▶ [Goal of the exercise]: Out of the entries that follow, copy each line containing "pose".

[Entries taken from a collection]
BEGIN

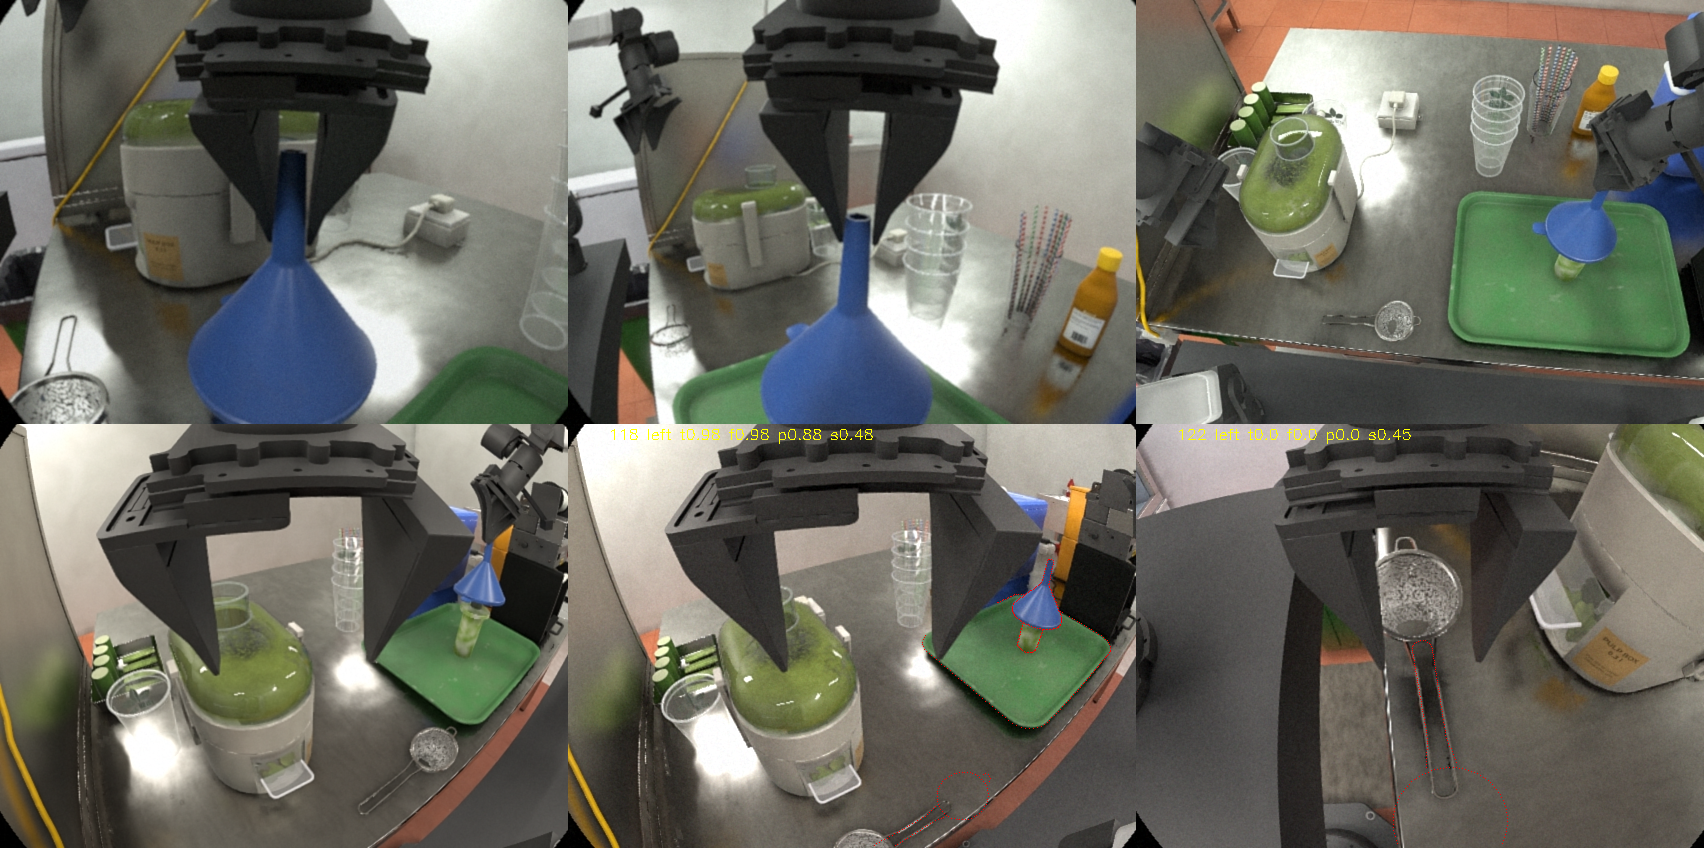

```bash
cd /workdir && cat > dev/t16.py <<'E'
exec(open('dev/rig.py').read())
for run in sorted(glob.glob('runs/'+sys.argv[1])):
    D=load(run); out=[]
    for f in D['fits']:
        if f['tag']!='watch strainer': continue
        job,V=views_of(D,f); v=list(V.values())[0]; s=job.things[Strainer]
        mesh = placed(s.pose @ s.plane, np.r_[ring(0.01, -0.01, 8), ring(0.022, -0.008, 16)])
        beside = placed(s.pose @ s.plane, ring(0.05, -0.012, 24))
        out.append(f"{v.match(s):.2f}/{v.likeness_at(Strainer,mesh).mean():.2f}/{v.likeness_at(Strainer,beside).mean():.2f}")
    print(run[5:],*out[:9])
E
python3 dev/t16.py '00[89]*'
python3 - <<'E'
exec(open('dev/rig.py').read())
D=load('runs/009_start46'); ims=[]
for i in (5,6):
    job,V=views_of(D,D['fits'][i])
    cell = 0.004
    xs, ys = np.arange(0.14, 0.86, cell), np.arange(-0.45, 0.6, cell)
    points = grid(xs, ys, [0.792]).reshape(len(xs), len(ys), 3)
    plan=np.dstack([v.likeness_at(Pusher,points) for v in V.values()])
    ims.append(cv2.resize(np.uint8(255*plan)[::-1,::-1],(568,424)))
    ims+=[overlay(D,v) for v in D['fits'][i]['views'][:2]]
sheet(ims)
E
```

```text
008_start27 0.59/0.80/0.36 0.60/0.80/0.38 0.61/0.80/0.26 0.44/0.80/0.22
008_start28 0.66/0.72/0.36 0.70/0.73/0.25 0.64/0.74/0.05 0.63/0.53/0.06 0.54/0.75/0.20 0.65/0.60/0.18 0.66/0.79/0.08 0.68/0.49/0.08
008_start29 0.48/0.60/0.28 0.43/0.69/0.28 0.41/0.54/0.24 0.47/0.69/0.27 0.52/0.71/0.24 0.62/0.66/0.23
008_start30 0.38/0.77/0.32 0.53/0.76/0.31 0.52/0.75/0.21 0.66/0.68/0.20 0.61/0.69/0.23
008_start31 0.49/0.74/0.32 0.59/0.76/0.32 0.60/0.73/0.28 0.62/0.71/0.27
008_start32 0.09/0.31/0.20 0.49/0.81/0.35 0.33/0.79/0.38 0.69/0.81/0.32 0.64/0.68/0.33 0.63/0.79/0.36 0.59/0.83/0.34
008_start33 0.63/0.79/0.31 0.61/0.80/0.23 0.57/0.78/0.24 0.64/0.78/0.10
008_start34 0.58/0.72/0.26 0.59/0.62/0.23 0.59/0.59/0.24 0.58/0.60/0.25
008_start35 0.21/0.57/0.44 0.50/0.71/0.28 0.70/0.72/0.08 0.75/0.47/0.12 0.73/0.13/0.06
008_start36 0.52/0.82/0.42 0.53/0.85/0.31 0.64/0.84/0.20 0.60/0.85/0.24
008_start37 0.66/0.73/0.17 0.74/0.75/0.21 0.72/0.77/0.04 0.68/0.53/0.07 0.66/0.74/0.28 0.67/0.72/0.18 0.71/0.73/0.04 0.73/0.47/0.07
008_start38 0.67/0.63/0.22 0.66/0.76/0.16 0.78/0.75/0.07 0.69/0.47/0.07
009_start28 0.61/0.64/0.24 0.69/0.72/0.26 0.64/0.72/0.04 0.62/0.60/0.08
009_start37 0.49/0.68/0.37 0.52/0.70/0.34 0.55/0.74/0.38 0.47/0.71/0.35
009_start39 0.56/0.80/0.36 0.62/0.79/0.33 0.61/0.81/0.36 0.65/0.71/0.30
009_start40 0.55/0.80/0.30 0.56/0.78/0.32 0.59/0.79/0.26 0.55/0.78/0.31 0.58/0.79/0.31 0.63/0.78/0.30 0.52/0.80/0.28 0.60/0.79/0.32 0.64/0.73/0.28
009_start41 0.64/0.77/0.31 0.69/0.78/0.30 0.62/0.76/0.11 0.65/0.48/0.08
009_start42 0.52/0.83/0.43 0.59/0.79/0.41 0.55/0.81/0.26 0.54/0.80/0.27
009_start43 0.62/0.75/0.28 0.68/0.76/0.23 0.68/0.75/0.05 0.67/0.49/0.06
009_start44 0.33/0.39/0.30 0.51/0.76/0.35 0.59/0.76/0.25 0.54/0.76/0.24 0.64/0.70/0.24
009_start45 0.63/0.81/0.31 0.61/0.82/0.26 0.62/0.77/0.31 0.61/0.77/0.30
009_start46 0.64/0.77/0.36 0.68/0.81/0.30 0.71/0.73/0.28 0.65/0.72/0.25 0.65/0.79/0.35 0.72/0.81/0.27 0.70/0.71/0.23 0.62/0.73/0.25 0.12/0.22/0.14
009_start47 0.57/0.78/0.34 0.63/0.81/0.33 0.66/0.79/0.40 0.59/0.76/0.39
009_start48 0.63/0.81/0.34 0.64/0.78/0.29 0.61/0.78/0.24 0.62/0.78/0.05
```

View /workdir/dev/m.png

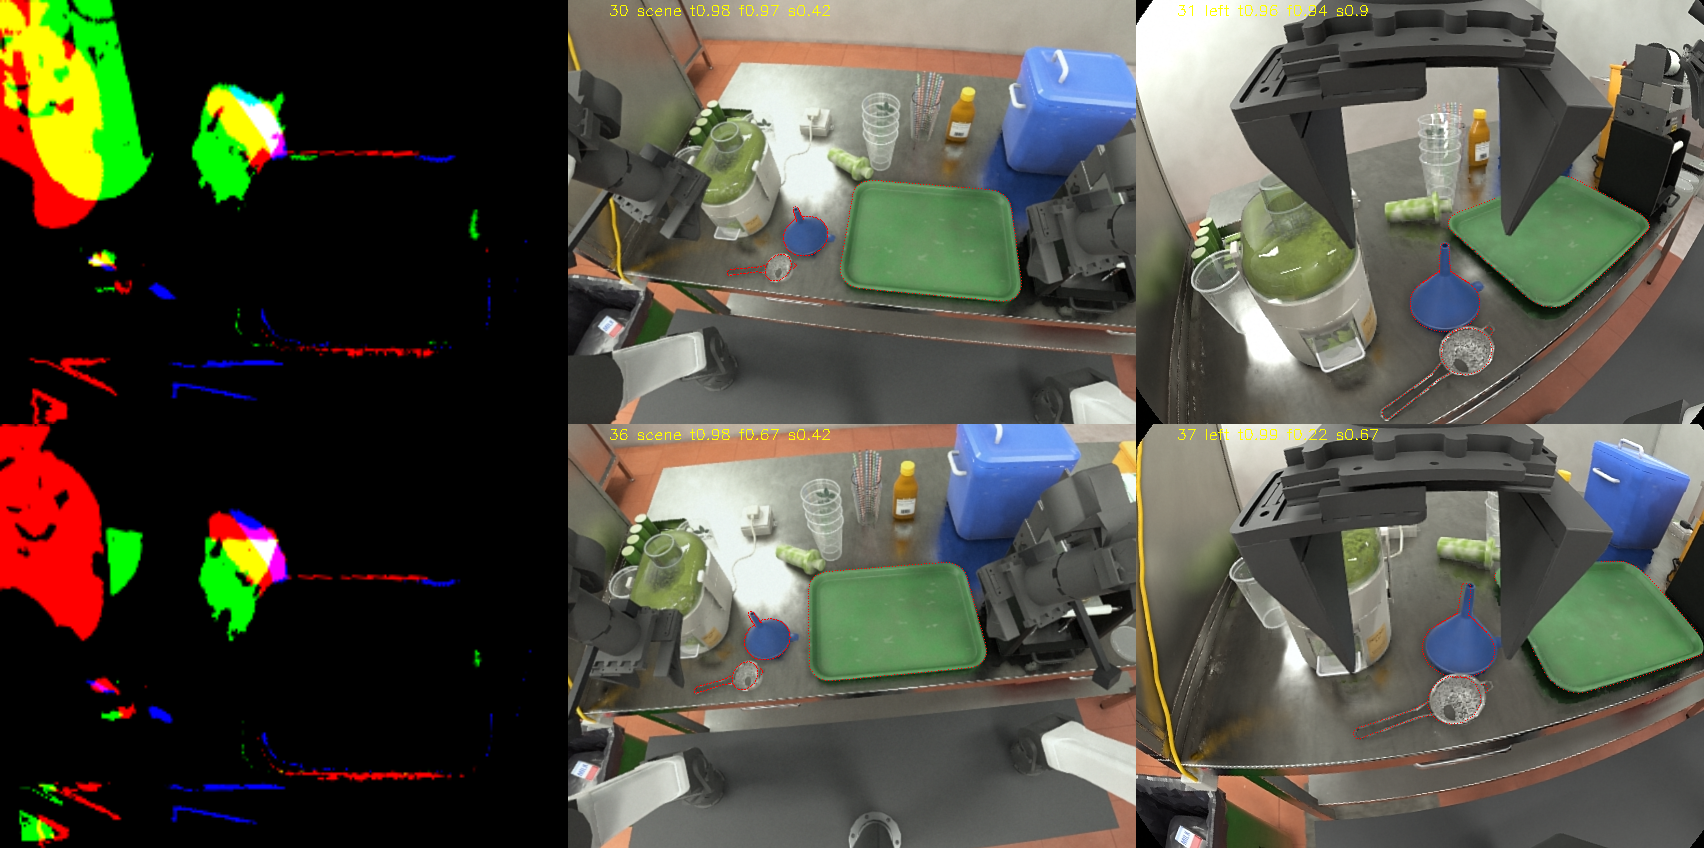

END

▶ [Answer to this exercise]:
        mesh = placed(s.pose @ s.plane, np.r_[ring(0.01, -0.01, 8), ring(0.022, -0.008, 16)])
        beside = placed(s.pose @ s.plane, ring(0.05, -0.012, 24))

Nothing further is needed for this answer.